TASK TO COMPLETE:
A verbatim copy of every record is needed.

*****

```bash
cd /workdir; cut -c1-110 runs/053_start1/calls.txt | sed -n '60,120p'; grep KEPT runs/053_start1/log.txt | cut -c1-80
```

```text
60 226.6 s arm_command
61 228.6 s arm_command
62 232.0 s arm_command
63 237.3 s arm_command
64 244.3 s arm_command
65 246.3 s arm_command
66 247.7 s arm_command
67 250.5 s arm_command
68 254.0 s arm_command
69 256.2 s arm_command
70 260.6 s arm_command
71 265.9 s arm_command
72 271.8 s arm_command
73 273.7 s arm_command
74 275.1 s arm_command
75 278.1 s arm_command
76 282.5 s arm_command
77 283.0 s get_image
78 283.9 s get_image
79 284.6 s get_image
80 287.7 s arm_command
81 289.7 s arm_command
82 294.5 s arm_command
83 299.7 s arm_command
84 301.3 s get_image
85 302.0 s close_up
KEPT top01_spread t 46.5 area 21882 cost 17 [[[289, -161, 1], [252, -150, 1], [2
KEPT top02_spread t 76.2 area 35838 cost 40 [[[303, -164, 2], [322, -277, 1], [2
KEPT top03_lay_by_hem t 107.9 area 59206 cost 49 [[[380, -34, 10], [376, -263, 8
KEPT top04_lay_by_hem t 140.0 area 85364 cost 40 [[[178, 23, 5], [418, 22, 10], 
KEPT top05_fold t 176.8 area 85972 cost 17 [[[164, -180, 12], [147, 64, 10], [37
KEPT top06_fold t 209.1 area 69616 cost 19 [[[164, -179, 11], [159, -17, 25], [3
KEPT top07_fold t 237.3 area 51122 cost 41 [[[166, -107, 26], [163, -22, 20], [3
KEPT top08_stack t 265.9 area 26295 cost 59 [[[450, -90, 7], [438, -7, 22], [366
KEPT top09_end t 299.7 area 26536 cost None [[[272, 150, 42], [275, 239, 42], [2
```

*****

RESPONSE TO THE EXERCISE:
```bash
cd /workdir; cut -c1-110 runs/053_start1/calls.txt | sed -n '60,120p'; grep KEPT runs/053_start1/log.txt | cut -c1-80
```

```text
60 226.6 s arm_command
61 228.6 s arm_command
62 232.0 s arm_command
63 237.3 s arm_command
64 244.3 s arm_command
65 246.3 s arm_command
66 247.7 s arm_command
67 250.5 s arm_command
68 254.0 s arm_command
69 256.2 s arm_command
70 260.6 s arm_command
71 265.9 s arm_command
72 271.8 s arm_command
73 273.7 s arm_command
74 275.1 s arm_command
75 278.1 s arm_command
76 282.5 s arm_command
77 283.0 s get_image
78 283.9 s get_image
79 284.6 s get_image
80 287.7 s arm_command
81 289.7 s arm_command
82 294.5 s arm_command
83 299.7 s arm_command
84 301.3 s get_image
85 302.0 s close_up
KEPT top01_spread t 46.5 area 21882 cost 17 [[[289, -161, 1], [252, -150, 1], [2
KEPT top02_spread t 76.2 area 35838 cost 40 [[[303, -164, 2], [322, -277, 1], [2
KEPT top03_lay_by_hem t 107.9 area 59206 cost 49 [[[380, -34, 10], [376, -263, 8
KEPT top04_lay_by_hem t 140.0 area 85364 cost 40 [[[178, 23, 5], [418, 22, 10], 
KEPT top05_fold t 176.8 area 85972 cost 17 [[[164, -180, 12], [147, 64, 10], [37
KEPT top06_fold t 209.1 area 69616 cost 19 [[[164, -179, 11], [159, -17, 25], [3
KEPT top07_fold t 237.3 area 51122 cost 41 [[[166, -107, 26], [163, -22, 20], [3
KEPT top08_stack t 265.9 area 26295 cost 59 [[[450, -90, 7], [438, -7, 22], [366
KEPT top09_end t 299.7 area 26536 cost None [[[272, 150, 42], [275, 239, 42], [2
```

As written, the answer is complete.